「福音にあずかる私たち」
「福音のためなら、わたしはどんなことでもします。」パウロのこの言葉はとても勇ましく聞こえます。「たとえ火の中水の中」といった、情熱的で決死の献身、もう脇目をふらない一途さを連想させる言葉でもあります。
しかし、この言葉の「熱さ」に目を引かれるばかりに、この言葉が含意している「他者性」のことを見落としてはなりません。パウロは「どんなことでもしようとする自分の情熱」に関心があるわけではないからです。
彼は、目の前に出会った人が、キリストにとらえられるために、その人がどんな立場の人であっても、そのままを受け止め、その人の全人格に向き合うこと、そのためには「その人のようになる」ことの大切さを語っているからです。
「どんなことでもします」とは、「今、目の前のことに大切に向かい合います」ということなのです。

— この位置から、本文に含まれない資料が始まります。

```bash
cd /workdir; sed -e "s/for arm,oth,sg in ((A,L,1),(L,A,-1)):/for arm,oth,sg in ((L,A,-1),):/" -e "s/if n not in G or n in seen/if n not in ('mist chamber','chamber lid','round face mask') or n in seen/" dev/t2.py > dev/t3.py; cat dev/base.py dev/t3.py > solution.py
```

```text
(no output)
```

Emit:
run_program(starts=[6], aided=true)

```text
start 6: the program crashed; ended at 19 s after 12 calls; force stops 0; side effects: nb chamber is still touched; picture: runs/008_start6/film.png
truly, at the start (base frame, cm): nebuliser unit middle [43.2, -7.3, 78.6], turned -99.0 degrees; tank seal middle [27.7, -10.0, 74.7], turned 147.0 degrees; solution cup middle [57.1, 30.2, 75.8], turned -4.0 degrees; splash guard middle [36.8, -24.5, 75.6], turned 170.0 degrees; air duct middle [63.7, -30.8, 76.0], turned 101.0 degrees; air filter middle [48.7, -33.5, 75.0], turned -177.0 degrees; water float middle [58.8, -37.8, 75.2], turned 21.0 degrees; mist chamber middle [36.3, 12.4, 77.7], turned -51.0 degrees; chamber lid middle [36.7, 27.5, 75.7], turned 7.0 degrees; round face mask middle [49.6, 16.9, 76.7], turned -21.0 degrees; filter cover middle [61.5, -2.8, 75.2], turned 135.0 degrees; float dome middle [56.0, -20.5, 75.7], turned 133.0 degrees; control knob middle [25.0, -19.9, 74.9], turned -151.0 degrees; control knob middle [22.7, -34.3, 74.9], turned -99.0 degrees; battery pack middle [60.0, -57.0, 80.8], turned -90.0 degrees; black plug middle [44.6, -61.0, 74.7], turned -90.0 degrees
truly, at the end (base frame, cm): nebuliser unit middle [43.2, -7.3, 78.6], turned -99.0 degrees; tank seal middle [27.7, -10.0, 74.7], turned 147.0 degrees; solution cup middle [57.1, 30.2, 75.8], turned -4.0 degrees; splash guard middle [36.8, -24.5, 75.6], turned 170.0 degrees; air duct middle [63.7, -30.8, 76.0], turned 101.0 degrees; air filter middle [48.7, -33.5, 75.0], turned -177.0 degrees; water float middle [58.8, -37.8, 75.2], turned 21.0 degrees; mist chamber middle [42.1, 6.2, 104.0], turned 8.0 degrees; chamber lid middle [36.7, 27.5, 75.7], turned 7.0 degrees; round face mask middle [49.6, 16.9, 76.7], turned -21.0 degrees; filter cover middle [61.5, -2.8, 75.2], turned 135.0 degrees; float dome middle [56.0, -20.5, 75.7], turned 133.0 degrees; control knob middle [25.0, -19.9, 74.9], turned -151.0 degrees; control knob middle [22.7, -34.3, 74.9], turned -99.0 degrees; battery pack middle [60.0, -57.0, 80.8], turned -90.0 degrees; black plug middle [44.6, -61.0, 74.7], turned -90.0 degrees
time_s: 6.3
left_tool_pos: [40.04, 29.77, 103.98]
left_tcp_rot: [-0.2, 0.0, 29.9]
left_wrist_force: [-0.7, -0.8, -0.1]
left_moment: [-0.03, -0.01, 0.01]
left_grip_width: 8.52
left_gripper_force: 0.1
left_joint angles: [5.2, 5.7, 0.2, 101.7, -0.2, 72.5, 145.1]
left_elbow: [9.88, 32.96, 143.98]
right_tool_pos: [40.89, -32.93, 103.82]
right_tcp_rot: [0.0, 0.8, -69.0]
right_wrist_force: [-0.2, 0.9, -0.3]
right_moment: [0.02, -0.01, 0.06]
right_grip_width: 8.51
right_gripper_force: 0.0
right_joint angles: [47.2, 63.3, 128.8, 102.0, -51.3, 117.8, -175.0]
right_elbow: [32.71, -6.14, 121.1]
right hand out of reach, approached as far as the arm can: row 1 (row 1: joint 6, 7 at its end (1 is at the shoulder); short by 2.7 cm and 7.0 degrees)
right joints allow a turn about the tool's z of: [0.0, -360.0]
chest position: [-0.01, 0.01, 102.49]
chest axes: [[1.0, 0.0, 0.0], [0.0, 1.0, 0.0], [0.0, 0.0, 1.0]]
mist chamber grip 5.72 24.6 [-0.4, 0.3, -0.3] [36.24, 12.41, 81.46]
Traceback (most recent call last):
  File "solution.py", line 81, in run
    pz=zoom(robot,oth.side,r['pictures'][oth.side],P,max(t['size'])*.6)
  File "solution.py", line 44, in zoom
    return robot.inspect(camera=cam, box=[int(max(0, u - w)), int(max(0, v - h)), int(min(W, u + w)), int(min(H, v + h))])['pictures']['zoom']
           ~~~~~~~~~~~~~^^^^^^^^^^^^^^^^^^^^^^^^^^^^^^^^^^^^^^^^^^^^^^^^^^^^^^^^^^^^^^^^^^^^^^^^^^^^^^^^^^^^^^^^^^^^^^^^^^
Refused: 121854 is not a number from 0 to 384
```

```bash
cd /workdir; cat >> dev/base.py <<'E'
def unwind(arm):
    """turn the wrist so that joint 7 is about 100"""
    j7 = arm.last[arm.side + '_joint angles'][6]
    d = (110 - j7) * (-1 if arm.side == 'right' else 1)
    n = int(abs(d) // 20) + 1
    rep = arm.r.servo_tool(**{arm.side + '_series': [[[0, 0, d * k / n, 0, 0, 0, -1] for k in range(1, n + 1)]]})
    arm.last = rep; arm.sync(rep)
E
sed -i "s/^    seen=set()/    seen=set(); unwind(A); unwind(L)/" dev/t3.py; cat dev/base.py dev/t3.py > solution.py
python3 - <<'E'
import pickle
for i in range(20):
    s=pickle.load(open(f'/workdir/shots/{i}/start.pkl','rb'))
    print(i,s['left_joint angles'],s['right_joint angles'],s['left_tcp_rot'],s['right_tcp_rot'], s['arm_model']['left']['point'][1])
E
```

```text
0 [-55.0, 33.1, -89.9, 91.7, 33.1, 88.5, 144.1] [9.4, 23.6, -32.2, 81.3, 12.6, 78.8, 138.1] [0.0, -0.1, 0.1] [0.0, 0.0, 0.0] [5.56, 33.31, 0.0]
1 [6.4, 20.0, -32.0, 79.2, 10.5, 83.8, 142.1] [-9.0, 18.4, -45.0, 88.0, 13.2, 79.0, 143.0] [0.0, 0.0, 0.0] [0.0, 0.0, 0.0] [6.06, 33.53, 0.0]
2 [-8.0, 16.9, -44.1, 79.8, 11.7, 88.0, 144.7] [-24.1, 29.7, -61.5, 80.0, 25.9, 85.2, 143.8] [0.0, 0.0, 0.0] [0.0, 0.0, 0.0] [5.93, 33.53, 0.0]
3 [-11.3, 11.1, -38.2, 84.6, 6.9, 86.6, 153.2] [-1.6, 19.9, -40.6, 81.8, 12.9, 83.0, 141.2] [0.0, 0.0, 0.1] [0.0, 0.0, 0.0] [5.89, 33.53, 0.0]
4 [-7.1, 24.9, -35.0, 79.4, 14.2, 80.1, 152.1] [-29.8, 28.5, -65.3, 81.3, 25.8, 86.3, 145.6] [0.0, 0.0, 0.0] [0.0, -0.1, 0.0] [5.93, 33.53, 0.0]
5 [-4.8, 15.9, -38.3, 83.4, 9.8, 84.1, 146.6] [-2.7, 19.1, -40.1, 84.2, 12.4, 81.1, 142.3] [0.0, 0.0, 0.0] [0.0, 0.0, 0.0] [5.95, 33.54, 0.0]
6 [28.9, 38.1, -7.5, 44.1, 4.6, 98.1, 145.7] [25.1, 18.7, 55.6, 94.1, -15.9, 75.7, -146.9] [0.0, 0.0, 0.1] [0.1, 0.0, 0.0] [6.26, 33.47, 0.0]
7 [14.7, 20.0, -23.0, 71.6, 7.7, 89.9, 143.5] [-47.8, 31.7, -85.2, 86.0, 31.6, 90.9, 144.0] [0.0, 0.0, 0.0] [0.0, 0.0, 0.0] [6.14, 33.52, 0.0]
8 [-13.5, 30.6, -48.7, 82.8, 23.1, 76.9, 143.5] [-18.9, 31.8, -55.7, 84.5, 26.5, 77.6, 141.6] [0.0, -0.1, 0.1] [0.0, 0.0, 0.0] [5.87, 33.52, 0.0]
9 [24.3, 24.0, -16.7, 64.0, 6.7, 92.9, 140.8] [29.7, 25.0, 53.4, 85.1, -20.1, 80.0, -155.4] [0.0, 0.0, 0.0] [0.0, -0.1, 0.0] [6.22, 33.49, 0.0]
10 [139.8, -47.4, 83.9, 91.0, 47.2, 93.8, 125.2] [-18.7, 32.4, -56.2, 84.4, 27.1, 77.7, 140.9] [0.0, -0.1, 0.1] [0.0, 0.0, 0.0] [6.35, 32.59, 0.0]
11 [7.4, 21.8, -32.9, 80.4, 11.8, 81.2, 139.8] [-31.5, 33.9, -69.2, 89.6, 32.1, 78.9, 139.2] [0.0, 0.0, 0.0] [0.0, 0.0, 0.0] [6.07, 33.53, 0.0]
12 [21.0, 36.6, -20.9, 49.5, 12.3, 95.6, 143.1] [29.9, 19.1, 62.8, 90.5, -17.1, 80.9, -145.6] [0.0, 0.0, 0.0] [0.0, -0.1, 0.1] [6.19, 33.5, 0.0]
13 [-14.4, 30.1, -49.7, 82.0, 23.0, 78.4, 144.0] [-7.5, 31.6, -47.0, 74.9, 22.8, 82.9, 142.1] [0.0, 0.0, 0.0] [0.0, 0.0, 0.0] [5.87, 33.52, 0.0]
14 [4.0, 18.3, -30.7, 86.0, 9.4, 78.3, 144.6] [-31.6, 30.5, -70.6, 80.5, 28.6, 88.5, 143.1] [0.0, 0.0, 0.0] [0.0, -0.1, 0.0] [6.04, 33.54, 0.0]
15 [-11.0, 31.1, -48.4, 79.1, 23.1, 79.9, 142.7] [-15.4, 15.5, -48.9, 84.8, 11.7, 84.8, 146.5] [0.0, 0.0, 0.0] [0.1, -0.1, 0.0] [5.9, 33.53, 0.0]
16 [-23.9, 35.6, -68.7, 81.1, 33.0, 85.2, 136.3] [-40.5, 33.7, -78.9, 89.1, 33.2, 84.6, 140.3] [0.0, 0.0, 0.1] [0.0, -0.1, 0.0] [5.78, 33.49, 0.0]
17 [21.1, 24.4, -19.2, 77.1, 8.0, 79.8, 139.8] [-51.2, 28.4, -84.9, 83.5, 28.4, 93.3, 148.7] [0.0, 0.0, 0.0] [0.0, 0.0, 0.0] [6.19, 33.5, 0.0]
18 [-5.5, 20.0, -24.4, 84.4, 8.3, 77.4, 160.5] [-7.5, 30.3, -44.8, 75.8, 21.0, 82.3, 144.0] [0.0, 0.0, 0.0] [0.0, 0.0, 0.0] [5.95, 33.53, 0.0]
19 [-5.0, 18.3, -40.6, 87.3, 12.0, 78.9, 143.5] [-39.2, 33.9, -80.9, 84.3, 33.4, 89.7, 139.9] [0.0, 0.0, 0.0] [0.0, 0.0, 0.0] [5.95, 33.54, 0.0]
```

「どんなことでもします」とは、「キリストに向けて、いま、これを、この人を、この時を尊びます」ということなのです。「どんなことでもします」は、全て「福音に共にあずかる」ことにかかっています。
だから、わたしたちは「どんなことでもできる」人間になることに憧れる必要はありません。ただ、「いま、ここで、あなたと福音をわかちあえる、そんな私になれますように」と祈れば良いのです。